Nicht nur beide Spielmacher, auch beide Mannschaften pflegen ein fast identisches System. Ein kompaktes Mittelfeld, davor bewegliche Spitzen. Auch hier kam es zum Aufeinandertreffen zweier auffälliger Spielertypen: Abdelaziz Ahanfouf und sein Gegenüber Lukas Podolski. Podolski jettete nach dem Spiel mit der A-Nationalmannschaft nach Asien – der Grund, weshalb das Spiel von Montag auf Sonntag verschoben wurde. Ohne Not. Podolski fiel kaum auf. Seine größte Chance vergab er kurz nach der Pause, allein vor MSV-Torhüter Georg Koch. Ahanfouf traf zumindest per Elfmeter.

„Ich bin froh, dass wir nicht mehr der große Favorit auf den Aufstieg sind“, sagte Huub Stevens nach dem Spiel, „der MSV gehört jetzt mit dazu, sie haben verdient gewonnen.“ Mehr hatte der Kölner Trainer zum Spiel nicht zu sagen. Auch sein Gegenüber Norbert Meier hielt sich zurück. „Frohe Weihnachten und einen guten Rutsch.“ Keine weitere Nachfragen. Alle waren froh, die Pressekonferenz verlassen zu können. Der Grund: Bei Minusgraden fand die improvisierte Veranstaltung in einem 50 Quadratmeter großen Zelt statt. Die aufgestellten Heizlüfter konnten die Kälte nicht vertreiben.

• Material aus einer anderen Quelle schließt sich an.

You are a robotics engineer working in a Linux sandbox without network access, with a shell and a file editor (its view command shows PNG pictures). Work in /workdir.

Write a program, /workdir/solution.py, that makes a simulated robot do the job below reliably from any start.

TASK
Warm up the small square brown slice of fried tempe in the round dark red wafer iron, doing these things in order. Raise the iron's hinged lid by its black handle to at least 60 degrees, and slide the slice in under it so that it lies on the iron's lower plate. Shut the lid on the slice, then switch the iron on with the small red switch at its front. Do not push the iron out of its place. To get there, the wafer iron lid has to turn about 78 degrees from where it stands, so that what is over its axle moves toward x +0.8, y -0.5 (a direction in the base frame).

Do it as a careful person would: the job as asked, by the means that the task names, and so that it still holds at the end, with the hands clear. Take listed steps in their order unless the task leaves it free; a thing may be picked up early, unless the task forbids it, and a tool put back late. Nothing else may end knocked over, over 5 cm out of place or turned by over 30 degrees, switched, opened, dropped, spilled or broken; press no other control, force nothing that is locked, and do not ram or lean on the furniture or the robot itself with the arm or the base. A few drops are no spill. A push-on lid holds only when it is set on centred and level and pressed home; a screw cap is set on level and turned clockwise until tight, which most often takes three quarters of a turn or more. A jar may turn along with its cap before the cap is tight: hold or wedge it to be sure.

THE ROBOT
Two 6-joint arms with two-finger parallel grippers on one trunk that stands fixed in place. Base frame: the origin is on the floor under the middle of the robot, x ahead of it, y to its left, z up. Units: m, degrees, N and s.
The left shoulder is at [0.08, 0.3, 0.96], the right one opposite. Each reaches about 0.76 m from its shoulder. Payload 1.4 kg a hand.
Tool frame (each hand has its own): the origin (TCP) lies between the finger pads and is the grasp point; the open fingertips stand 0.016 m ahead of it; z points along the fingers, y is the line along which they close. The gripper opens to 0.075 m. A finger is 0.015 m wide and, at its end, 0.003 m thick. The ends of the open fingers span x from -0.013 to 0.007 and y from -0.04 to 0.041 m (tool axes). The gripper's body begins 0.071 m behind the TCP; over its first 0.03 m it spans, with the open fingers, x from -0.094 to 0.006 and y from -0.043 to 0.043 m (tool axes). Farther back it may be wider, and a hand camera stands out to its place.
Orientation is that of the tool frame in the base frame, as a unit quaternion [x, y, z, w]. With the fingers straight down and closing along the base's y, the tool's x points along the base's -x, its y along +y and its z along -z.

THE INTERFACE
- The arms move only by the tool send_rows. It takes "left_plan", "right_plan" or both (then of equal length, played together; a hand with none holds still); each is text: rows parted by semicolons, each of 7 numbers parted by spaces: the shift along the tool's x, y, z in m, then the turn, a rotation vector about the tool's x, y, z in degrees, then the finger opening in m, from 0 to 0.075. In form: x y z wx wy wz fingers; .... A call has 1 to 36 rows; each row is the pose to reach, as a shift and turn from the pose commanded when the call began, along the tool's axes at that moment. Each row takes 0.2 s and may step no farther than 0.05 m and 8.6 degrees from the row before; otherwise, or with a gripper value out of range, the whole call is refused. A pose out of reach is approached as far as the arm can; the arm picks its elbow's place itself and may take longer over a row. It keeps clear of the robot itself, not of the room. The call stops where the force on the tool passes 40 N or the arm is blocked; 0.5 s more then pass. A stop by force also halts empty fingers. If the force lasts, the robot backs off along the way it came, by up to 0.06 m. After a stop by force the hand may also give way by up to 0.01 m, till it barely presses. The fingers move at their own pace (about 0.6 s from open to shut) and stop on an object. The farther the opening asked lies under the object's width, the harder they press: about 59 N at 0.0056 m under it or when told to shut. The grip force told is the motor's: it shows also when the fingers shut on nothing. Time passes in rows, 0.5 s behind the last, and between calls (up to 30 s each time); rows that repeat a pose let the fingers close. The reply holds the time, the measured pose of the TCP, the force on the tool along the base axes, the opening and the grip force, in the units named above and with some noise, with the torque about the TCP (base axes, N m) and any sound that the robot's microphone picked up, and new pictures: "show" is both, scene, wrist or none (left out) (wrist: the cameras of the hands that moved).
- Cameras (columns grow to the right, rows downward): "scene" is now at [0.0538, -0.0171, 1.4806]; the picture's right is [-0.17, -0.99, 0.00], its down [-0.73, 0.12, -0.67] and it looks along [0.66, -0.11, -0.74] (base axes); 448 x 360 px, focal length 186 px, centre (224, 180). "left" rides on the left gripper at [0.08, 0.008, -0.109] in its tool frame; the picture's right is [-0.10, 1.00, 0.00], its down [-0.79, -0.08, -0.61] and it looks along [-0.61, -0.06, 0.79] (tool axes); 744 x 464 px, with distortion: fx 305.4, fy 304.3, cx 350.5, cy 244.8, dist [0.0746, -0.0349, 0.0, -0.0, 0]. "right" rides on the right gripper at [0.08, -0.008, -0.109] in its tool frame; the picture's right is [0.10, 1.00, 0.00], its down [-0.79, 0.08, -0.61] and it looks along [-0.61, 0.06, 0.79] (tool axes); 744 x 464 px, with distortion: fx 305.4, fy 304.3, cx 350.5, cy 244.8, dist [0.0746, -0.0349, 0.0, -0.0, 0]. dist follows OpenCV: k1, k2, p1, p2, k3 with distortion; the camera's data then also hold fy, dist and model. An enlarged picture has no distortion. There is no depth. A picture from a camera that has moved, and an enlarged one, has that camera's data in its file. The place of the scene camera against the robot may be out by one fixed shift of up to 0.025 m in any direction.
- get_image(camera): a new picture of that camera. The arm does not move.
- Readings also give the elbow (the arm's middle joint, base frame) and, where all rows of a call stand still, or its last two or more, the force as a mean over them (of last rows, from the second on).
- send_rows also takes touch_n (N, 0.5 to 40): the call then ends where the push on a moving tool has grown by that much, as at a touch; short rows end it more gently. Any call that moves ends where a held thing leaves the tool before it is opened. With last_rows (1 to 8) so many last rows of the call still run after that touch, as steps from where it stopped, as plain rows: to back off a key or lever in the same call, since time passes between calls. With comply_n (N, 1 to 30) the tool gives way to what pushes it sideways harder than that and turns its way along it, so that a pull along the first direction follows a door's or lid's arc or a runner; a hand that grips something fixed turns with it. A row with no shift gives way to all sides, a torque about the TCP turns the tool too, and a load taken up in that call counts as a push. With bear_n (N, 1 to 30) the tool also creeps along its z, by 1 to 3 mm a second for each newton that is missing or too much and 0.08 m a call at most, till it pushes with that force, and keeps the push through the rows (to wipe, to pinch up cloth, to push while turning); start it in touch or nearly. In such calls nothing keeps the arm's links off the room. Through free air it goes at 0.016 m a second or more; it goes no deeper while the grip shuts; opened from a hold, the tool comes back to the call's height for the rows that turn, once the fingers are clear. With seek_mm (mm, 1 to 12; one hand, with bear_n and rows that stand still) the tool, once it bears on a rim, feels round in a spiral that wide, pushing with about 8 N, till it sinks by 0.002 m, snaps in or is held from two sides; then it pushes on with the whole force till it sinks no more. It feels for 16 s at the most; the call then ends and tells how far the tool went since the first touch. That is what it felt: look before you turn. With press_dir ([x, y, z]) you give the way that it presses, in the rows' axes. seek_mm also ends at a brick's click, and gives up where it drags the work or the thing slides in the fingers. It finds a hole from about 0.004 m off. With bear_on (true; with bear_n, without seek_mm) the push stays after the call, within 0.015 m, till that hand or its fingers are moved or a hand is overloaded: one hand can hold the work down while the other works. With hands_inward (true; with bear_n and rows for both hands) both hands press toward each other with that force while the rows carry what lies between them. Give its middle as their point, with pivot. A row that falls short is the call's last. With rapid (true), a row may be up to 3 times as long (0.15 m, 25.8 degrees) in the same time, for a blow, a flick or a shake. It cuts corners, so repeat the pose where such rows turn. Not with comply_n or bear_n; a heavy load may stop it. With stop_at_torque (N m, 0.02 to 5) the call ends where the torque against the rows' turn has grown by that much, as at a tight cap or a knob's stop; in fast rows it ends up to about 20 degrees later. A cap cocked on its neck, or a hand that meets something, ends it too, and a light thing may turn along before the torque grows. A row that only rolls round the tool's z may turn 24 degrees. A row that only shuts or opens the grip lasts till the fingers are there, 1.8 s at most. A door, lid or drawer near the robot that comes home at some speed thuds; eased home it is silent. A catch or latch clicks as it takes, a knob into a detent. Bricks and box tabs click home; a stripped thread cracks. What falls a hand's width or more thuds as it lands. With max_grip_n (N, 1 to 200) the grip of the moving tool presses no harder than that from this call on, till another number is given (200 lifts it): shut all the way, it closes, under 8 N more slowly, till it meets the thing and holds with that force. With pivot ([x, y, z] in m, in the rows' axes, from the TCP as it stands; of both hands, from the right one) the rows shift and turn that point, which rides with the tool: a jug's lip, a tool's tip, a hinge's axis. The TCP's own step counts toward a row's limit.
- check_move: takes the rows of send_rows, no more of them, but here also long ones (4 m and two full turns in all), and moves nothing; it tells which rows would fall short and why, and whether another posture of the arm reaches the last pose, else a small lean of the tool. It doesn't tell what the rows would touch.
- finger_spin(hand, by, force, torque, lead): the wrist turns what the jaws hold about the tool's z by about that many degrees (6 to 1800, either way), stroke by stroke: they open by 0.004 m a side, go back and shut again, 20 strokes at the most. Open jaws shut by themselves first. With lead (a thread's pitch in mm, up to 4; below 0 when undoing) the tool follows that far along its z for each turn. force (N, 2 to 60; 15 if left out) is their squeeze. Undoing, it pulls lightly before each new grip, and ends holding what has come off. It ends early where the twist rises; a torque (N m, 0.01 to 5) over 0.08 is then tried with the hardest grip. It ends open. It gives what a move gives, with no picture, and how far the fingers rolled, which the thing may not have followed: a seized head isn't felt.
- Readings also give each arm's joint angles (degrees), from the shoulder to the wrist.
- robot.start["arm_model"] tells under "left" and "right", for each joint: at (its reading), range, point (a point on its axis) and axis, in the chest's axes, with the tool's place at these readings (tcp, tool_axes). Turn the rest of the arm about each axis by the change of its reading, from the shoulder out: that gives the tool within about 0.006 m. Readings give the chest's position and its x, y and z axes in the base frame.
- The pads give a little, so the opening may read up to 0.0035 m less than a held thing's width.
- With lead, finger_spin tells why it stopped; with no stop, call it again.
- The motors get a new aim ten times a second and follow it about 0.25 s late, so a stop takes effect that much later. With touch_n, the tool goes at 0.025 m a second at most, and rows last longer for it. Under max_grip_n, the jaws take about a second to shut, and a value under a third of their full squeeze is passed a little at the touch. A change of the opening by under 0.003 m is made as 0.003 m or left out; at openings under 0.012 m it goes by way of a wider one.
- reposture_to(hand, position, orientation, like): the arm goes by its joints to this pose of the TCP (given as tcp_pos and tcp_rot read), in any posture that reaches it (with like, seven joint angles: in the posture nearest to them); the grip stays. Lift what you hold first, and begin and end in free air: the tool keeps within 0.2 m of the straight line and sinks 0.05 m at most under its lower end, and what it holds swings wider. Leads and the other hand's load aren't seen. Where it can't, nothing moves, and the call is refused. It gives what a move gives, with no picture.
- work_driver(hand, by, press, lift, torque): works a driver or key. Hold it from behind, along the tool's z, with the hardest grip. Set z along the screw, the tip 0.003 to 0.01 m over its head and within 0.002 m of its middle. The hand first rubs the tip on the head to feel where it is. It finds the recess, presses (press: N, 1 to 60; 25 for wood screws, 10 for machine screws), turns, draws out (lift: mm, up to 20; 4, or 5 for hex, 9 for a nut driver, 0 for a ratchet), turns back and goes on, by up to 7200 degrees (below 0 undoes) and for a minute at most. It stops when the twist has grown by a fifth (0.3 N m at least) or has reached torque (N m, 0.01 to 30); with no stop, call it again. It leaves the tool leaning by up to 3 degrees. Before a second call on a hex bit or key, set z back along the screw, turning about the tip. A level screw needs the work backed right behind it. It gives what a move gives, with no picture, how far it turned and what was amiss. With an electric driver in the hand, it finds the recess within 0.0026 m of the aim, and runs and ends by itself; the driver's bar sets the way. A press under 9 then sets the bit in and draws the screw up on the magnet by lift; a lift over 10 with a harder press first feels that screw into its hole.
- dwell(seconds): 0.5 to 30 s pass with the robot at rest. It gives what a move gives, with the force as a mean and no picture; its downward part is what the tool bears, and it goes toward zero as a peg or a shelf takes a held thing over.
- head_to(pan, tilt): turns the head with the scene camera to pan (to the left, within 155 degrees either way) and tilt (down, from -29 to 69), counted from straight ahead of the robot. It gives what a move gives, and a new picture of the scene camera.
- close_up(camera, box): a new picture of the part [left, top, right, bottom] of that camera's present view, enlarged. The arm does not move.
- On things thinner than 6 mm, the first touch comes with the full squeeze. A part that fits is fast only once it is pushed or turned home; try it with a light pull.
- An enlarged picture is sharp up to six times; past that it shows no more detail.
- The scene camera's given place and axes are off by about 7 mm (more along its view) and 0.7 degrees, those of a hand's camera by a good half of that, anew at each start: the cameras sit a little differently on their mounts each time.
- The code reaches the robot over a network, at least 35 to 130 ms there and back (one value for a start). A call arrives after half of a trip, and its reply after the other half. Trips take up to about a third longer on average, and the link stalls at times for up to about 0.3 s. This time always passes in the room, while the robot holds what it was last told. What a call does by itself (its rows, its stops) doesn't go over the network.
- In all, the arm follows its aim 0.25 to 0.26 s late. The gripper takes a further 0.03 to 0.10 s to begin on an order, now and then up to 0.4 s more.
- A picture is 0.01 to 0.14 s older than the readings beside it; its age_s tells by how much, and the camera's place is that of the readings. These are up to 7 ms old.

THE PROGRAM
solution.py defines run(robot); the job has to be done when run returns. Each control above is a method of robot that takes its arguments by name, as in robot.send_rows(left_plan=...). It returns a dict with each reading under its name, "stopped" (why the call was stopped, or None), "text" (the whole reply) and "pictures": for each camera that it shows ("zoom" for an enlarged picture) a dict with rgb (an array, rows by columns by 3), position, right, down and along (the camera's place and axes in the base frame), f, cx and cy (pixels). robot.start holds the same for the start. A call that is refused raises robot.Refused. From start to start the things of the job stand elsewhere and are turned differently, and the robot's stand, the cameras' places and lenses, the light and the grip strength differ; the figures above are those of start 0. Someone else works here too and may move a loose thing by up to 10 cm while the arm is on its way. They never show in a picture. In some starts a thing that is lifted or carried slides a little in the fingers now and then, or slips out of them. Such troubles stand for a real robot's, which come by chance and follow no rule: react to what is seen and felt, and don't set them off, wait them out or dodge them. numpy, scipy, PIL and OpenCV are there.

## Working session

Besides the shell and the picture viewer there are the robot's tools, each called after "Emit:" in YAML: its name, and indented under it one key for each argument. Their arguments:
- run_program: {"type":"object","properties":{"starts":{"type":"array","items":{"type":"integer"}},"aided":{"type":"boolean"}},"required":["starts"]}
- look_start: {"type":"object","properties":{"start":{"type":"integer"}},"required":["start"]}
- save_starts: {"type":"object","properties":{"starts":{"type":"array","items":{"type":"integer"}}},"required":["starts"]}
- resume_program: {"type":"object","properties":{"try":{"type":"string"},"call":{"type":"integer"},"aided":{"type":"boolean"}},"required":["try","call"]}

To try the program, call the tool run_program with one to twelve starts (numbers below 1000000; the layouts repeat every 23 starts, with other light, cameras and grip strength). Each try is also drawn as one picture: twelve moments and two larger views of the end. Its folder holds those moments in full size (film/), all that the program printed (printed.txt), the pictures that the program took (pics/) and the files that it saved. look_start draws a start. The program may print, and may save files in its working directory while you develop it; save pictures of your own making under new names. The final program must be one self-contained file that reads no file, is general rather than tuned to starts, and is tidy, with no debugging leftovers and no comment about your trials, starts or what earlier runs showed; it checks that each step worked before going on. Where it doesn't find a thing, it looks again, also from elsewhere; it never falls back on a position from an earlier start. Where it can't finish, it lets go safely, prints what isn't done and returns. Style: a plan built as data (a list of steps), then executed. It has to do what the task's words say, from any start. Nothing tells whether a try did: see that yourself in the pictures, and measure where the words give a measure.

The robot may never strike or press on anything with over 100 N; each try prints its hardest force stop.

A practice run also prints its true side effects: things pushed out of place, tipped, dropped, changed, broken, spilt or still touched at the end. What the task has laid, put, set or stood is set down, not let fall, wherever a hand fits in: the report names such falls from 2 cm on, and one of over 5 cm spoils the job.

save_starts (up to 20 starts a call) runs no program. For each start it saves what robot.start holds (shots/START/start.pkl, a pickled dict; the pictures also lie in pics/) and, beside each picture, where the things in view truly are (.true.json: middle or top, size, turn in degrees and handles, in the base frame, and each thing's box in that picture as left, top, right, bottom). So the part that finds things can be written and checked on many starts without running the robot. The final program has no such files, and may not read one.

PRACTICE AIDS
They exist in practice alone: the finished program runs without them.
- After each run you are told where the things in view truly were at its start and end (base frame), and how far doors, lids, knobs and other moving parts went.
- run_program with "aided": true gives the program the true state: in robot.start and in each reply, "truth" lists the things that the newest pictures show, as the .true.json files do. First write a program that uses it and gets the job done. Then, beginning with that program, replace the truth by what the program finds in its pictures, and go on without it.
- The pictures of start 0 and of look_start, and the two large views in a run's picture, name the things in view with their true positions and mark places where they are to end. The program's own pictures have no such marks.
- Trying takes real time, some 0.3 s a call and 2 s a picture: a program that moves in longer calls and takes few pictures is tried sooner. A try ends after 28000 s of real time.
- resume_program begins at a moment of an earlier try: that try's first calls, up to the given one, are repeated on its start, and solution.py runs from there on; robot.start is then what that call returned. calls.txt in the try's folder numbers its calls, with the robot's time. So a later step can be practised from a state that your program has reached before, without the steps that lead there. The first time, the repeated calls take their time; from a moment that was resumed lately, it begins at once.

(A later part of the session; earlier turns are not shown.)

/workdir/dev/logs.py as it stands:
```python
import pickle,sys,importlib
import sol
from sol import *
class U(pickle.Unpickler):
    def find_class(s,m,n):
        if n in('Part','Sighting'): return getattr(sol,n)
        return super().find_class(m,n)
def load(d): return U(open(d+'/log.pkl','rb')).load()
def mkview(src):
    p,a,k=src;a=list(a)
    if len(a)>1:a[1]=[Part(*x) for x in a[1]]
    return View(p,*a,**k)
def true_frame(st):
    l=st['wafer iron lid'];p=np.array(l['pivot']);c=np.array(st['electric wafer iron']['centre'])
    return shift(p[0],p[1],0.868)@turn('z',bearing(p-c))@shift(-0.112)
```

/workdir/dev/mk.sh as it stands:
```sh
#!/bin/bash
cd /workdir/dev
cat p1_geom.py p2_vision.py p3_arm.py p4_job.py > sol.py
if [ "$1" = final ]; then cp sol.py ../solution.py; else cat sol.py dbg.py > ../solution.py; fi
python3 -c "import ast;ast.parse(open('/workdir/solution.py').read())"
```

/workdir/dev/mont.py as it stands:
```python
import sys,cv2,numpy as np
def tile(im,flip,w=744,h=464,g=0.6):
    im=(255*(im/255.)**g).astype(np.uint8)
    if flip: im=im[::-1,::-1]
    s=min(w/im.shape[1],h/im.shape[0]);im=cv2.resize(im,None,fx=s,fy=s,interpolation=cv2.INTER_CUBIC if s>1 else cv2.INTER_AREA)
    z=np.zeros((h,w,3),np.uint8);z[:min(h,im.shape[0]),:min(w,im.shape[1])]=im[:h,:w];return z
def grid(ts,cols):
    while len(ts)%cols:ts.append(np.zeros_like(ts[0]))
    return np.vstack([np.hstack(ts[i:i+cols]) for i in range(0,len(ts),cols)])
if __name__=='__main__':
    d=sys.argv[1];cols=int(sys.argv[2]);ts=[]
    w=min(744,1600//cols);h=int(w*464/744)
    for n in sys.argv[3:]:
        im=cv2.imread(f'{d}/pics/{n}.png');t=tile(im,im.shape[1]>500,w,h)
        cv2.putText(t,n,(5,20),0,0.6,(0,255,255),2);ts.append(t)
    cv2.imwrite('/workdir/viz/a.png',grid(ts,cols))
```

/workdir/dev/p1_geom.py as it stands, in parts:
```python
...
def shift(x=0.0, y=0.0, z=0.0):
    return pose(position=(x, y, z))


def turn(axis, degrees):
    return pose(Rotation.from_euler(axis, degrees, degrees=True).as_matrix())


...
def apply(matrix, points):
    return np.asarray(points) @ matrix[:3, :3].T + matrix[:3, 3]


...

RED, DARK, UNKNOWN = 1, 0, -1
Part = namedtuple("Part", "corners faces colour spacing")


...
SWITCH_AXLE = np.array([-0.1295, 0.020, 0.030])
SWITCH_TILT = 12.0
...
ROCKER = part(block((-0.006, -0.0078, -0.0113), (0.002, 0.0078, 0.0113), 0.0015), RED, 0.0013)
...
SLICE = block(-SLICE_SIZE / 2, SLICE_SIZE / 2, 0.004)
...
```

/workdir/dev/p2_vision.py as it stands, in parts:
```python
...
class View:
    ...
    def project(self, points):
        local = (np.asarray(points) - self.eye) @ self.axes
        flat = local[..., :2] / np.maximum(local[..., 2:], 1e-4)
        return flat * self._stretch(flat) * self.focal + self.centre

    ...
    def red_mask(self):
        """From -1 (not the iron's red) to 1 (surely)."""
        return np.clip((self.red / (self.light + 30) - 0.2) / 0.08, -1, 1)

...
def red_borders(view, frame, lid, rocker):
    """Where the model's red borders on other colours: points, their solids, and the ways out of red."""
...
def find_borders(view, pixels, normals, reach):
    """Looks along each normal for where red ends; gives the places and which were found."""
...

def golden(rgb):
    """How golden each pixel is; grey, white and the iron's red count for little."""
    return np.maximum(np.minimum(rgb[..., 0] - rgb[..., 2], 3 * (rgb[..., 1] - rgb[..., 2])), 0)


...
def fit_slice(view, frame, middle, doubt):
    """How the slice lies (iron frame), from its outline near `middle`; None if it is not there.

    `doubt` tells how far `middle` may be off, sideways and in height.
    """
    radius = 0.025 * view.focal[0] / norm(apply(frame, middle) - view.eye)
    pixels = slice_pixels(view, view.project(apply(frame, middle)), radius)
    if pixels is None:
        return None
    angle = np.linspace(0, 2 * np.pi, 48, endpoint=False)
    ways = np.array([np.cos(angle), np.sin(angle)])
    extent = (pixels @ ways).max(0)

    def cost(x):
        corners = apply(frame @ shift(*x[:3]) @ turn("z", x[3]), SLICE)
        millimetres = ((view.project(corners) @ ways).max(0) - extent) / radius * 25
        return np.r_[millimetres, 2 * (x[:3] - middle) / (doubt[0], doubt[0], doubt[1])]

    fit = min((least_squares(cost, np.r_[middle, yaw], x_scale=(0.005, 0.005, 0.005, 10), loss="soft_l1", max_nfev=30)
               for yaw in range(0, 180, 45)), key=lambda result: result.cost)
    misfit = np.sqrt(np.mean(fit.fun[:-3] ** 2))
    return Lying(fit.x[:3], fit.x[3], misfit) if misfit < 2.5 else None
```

Die MSV-Arena wurde zwar schon vor mehreren Wochen eröffnet, der Feinschliff fehlt noch. Dennoch war zu merken, wie stolz der Verein um Präsident und Bauherr Walter Hellmich auf die neue Spielstätte ist. 30.700 Zuschauer sorgten für ein ausverkauftes Duisburger Stadion. Erstmals seit vielen Jahren. Dass die Miniausgabe der Schalke-Arena den Duisburger Verhältnissen angemessen ist, zeigt auch die Tatsache, dass über 6.000 Kölner nötig waren, das Stadion zu füllen. Wer das alte, zugige, stimmungstötende Wedaustadion kennt, wird den Fortschritt allerdings schnell bemerken.

Das Duisburger Comeback in der ersten Liga nach vier Jahren grauen Zweitligamittelmaßes ist wohl nicht mehr aufzuhalten. Die Fans wissen, wem sie es zu verdanken haben. Präsident Walter Hellmich wurde vor dem Spiel lautstark gefeiert. Er hat das Stadion in Rekordzeit hochgezogen. Gut ein Jahr dauerten die Renovierungsarbeiten. Der Umbau der Mannschaft dauerte ähnlich lang. Innerhalb der letzten 18 Monate schleuste Trainer Norbert Meier über 20 neue Spieler durch. Jetzt scheint die Mischung zu stimmen.

Trotzdem kann Meier von Ovationen nur träumen. Vor Monaten wurde noch sein Rausschmiss gefordert, mittlerweile scheinen die Fans seine Arbeitsweise zu akzeptieren. Es gab sogar erste, vorsichtige Sprechchöre. Und als sich Norbert Meier und Dirk Lottner nach dem Spiel umarmten, brandete der Beifall lautstark auf. Er galt wohl tatsächlich beiden.